As we have already seen, the global vision of this management leads us to take measures that affect the different areas that make up a company. These measures are necessary for the company’s proper functioning since finances intervene in all areas of the organization and are the protagonists when you want to carry out an investment, purchase or payment process. In other words, they have a direct impact on maintaining the company’s good health.
To find out if a company is in good health, it is necessary to look at a key indicator: profit. It is essential to learn how to calculate a company’s profit to design any future business strategy with minimum guarantees. It is also necessary to obtain this information and verify that there are no losses to make decisions that promote the company’s growth.
Basic concepts in financial management
It is the difference between the total sales in a specific time and the cost of the products or services that sold. Another way to calculate it by-product sold. That is, subtracting the purchase cost or the variable costs of producing said product or service from the sale price of a product or service. Therefore, the margin indicates the gross profit of the economic activity. In its calculation, we do not consider the fixed expenses of the business activity, such as electricity costs, taxes, salaries, rents, etc.

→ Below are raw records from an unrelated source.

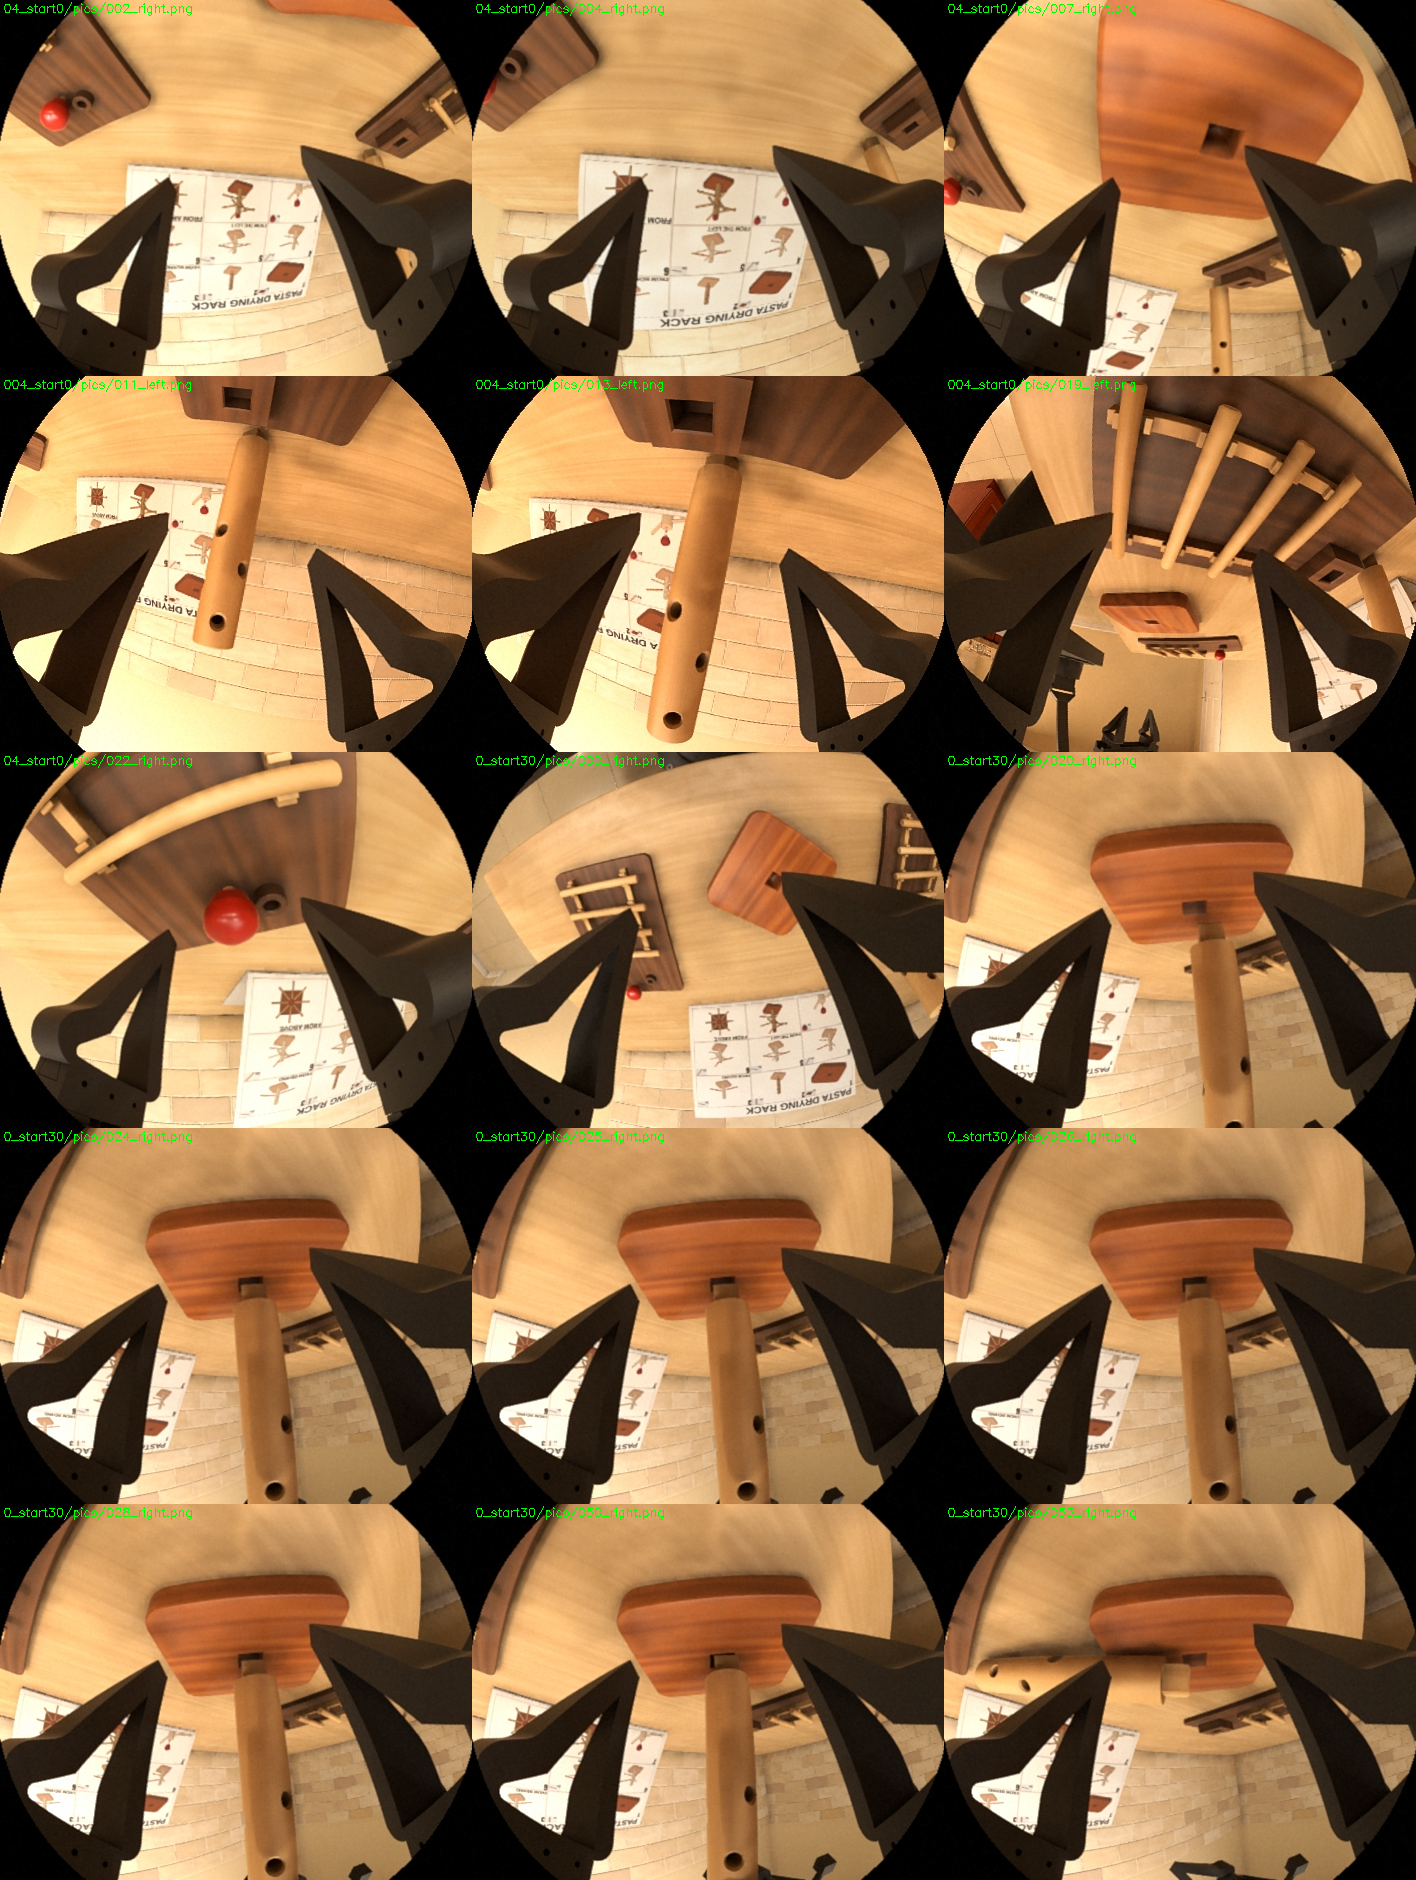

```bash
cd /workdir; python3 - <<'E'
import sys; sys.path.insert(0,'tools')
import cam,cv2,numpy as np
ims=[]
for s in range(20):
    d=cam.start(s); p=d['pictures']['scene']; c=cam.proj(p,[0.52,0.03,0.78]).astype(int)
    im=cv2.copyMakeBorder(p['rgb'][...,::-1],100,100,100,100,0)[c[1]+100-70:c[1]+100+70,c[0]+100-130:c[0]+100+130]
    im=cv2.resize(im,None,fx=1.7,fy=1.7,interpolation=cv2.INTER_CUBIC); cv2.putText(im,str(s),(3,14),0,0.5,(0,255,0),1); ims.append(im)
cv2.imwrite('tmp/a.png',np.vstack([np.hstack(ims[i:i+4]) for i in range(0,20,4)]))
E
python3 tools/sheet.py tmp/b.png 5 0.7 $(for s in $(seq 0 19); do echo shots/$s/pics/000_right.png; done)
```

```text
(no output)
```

It consists of the profitability threshold; that is, the minimum sales level that a company needs to equal the total expenses incurred in a given time to the total sales income. Both fixed and variable expenses involves in calculating the breakeven point. As soon as the fixed costs of the commercial activity of the business covered, it will begin to obtain profits. This concept is essential to know the necessary minimum of sales to be able to get benefits. To have precise control of the company’s financial health.
This financial management instrument, also called the Profit and Loss Account collects. The income and expenses that a company has had in a certain period. It indicates how sales revenue transforms into profit or loss as variable costs, fixed fees, financial expenses, taxes, depreciation, etc., are subtracted. An income statement is an essential tool in the financial management of a company. As it allows payments to analyze and, to know how the profit or loss has to generated.
The Balance Sheet
It is an accounting document that indicates a company’s economic and financial situation at a specific time or date of the company’s assets, rights, and obligations. Any fact recorded in accounting could perfectly transferred. The Balance Sheet to reflect the resources that exist in the company. Utilizing a specific structure, the assets, liabilities and net worth of the company reflects. This instrument is essential to analyze the situation of a business project and facilitate understanding. The good or bad development of the company.